Hava kirliliği ile geçtiğimiz yıllarda gündemden düşmeyen Edirne’nin Keşan ilçesi bu yıl da aynı sorun ile karşı karşıya kaldı.

Hava kirliliği ile geçtiğimiz yıllarda gündemden düşmeyen Edirne’nin Keşan ilçesi bu yıl da aynı sorun ile karşı karşıya kaldı.


Havası en kirli ilçe olarak bilinen Keşan’da hava kirliliği yine uyarı veriyor. Havaların soğumasıyla birlikte Keşan’da hava kirliliği hissedilir duruma geldi. Kirli hava, özellikle akşam saatlerinde rahatsız edici düzeye ulaşıyor.


Çevre ve Şehircilik Bakanlığı Hava Kalitesi İzleme İstasyonları web sitesindeki Coğrafi Bilgi Haritasında Keşan, hava kirliliği açısından "hassas" anlamını taşıyan "turuncu" ikon ile işaretlendi. Hava kirliliği değeri zaman zaman 40 g/m olarak kayıtlara geçerken, hava kirliliği sınırının AB üyesi ülkelerde 50 g/m olduğuna dikkat çekildi. Web sitesindeki istasyon bilgisinde havadaki kükürt oranının bazı dönemde 775 g/m oranına kadar yükseldiği görülüyor.



"Keşan ne yazık ki ülkemizin havası en kirli olan şehirlerinden biri"


Konuyla ilgili açıklamada bulunan AK Parti Keşan İlçe Teşkilatı Çevre Şehir ve Kültür Başkanı Beyhan Nanta, Keşan’da standartların çok çok üzerinde bir kirli hava olduğunu söyledi.

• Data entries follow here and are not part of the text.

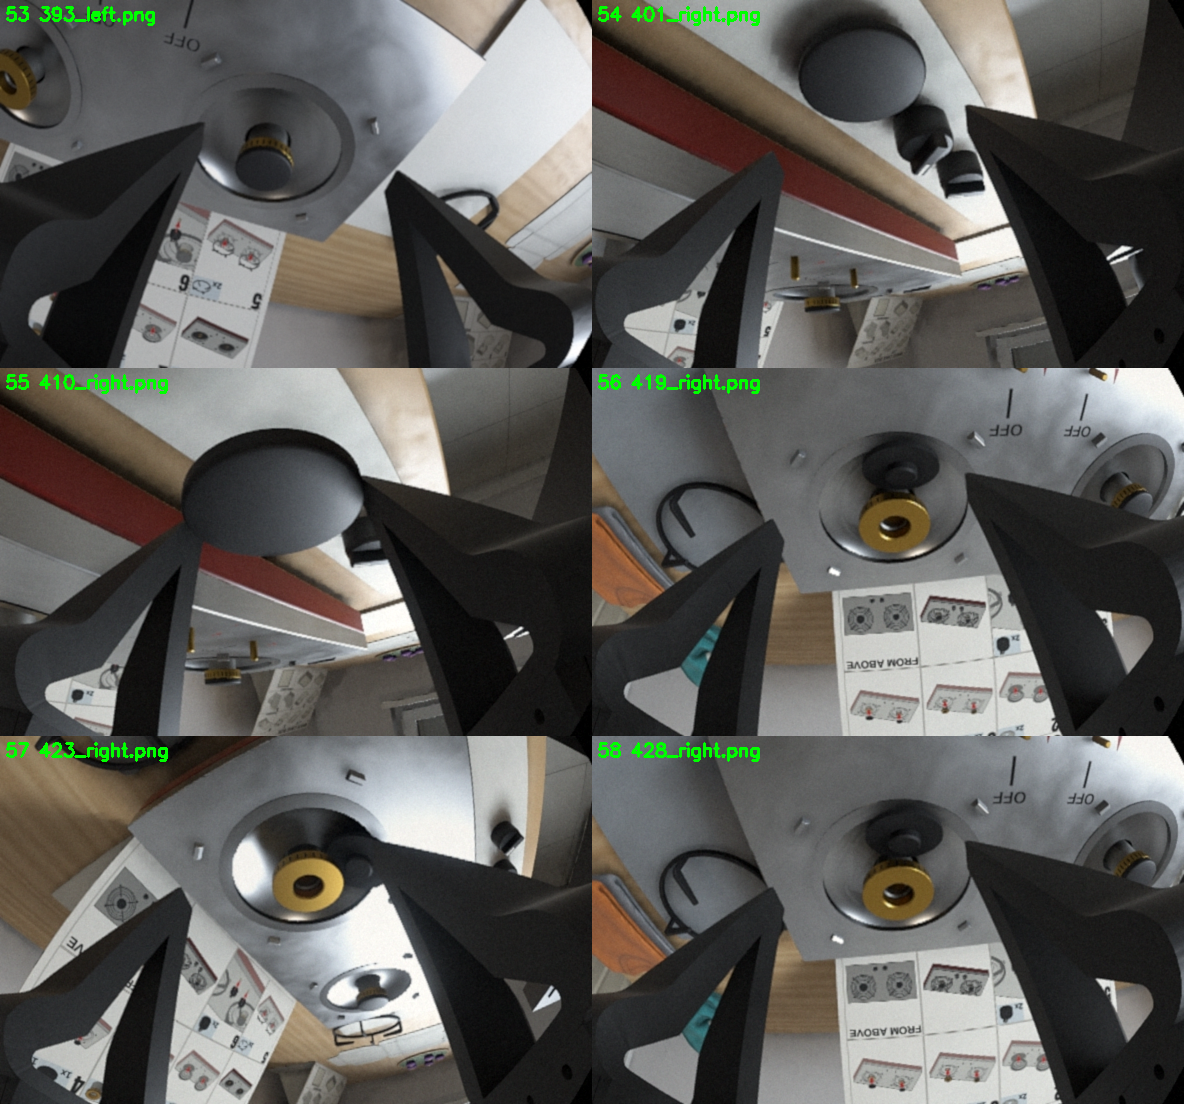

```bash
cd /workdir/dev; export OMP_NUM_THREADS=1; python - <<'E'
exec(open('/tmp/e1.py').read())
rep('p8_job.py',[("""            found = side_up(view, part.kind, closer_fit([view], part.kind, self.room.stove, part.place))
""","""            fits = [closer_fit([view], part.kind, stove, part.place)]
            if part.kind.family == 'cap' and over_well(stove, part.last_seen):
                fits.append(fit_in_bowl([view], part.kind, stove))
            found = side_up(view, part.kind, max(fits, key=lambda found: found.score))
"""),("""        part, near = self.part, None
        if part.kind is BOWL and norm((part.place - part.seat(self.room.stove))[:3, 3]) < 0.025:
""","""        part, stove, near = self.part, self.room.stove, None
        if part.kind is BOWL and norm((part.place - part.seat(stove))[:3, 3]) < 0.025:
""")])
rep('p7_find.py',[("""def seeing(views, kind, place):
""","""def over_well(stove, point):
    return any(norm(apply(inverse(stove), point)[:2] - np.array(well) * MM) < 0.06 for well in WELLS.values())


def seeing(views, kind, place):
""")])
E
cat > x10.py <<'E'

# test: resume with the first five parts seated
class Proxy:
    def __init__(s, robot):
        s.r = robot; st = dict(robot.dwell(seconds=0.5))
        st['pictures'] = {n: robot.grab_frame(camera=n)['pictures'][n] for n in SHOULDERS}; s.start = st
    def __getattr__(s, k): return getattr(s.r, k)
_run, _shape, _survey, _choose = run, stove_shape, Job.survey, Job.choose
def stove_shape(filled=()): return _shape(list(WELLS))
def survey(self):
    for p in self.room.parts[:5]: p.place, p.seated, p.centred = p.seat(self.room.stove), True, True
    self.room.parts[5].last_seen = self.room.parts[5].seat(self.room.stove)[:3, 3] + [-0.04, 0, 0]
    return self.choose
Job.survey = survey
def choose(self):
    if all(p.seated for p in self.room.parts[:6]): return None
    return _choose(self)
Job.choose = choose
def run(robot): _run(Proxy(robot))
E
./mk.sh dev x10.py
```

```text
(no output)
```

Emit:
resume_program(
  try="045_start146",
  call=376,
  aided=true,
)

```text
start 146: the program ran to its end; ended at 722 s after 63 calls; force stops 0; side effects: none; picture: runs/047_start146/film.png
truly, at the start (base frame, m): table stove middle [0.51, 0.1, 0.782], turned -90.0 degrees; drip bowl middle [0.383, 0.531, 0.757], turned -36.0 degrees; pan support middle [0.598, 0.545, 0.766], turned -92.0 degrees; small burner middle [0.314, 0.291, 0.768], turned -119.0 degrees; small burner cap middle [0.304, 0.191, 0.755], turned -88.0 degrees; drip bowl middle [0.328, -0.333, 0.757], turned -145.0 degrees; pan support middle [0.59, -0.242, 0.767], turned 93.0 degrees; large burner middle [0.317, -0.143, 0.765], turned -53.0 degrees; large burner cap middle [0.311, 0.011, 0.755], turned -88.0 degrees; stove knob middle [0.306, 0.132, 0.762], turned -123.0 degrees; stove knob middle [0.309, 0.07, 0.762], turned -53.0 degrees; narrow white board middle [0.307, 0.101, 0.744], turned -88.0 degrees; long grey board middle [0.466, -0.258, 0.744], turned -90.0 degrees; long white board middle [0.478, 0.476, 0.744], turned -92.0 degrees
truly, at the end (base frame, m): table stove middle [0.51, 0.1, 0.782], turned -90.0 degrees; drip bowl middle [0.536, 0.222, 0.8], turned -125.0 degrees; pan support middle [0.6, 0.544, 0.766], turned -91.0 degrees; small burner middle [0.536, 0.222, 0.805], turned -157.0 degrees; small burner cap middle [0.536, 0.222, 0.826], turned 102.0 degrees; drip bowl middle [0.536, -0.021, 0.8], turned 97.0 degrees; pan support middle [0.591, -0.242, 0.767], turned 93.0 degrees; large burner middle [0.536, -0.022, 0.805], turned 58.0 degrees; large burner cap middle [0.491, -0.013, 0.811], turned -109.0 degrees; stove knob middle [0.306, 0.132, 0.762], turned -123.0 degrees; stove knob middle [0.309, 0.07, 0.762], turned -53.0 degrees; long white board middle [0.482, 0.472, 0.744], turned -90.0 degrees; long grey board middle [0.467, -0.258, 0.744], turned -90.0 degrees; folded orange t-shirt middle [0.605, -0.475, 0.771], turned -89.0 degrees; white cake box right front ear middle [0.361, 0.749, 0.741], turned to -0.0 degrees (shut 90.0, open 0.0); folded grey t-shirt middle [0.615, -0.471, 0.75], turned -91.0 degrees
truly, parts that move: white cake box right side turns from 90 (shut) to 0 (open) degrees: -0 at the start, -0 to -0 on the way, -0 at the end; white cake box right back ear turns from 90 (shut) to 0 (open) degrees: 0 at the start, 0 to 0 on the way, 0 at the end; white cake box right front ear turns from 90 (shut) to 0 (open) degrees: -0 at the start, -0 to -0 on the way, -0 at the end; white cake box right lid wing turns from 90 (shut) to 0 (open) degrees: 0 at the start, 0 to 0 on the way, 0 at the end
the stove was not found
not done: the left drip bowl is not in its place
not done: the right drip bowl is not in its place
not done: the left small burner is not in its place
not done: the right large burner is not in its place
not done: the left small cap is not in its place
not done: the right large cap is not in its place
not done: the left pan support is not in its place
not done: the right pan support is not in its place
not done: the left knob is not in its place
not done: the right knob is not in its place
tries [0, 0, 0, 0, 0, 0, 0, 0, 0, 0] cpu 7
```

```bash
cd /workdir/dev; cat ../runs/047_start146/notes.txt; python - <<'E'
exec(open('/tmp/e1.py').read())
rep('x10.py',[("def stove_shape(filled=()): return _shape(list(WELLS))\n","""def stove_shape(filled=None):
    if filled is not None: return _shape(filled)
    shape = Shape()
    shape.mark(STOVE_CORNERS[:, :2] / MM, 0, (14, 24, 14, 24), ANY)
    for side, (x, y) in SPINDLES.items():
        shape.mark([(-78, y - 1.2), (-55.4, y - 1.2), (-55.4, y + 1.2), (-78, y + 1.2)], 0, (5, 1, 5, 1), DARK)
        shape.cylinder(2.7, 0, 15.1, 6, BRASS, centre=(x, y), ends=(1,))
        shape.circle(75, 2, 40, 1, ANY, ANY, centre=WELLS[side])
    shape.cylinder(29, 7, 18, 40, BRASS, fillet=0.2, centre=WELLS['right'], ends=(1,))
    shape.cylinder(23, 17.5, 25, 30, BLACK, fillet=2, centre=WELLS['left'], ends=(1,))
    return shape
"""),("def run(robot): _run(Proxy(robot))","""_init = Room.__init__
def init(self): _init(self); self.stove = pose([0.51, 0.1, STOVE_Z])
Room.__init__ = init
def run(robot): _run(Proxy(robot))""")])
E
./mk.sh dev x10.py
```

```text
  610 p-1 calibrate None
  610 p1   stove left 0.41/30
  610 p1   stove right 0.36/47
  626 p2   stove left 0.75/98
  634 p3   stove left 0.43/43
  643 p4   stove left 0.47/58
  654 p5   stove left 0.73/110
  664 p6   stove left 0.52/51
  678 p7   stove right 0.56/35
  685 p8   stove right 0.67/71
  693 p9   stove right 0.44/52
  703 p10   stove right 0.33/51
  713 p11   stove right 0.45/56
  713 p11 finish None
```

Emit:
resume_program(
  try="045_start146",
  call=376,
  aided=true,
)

Nanta, "Keşan ne yazık ki ülkemizin havası en kirli olan şehirlerinden biri. Standart değerlerin çok çok üzerinde kirli havamız var. Karbonmonoksit, karbondioksit, kükürtdioksit olarak baktığımızda limit değerlerin çok üzerinde verilere sahip. Bununda başlıca nedenleri; birincisi yakıt olarak ısınma amaçlı kalitesiz kömürün kullanılmış olması. İkincisi çarpık kentleşme. Şehirde ısı adası oluşacak şekilde şimdiye kadar şehir planı yapılmış. Binalar arasında yeterli açıklık yok. Yol güzergahları oluşturulurken yanında bulunan ağaçlar ile bir yeşil koridor oluşturulup araçların neden olduğu kükürtdioksitin emilmesi sağlanır. Biz Keşan’da Kurtuluş Caddesi’nde yoldaki ağaçları kestik. Çok kötü uygulamalar arka arkaya devam ediyor. Plansız, uygun olamayan imar planlara göre yapılmış şehirleşme nedeniyle hava sirkülasyonu olmuyor ve bütün kirli hava şehrin üzerinde tabaka olarak kalıyor. Bu da kirli hava solumamıza neden oluyor. Kalorisi düşük kömür kullanımı konusunda geçen yıl, yüksek kalorili kömür kullanılmasını teşvik etmiştik. Belediyenin bunu takip etmesini istemiştik. Ancak ne düzenli takip yapıldı ne de kömürün uygun şekilde yakılması sağlandı. Kötü uygulamalarla geçen yıl yine kötü havayı soluduk. Şimdi de aynı uygulamalar devam edecektir. Ancak bana umut veren gelişme; doğalgaza geçiş sürecinin başlaması oldu. 2 binin üzerinde abone var. Bu güzel bir gelişme ama yeterli değil. Doğalgaza geçiş sürecini arttırmamız lazım. Hükümet olarak belli kıstaslar temiz hava koşulları ulaşalım diye kaldırıldı. Belediyenin de belli adımlar atarak, bu konuyu desteklemesi gerekiyor. Keşan’ın temiz hava sulaması için biran önce doğal gaza geçiş sürecini hızlandırmak. Herkesin bu konuda gerekli çabayı göstermesi gerekiyor" dedi.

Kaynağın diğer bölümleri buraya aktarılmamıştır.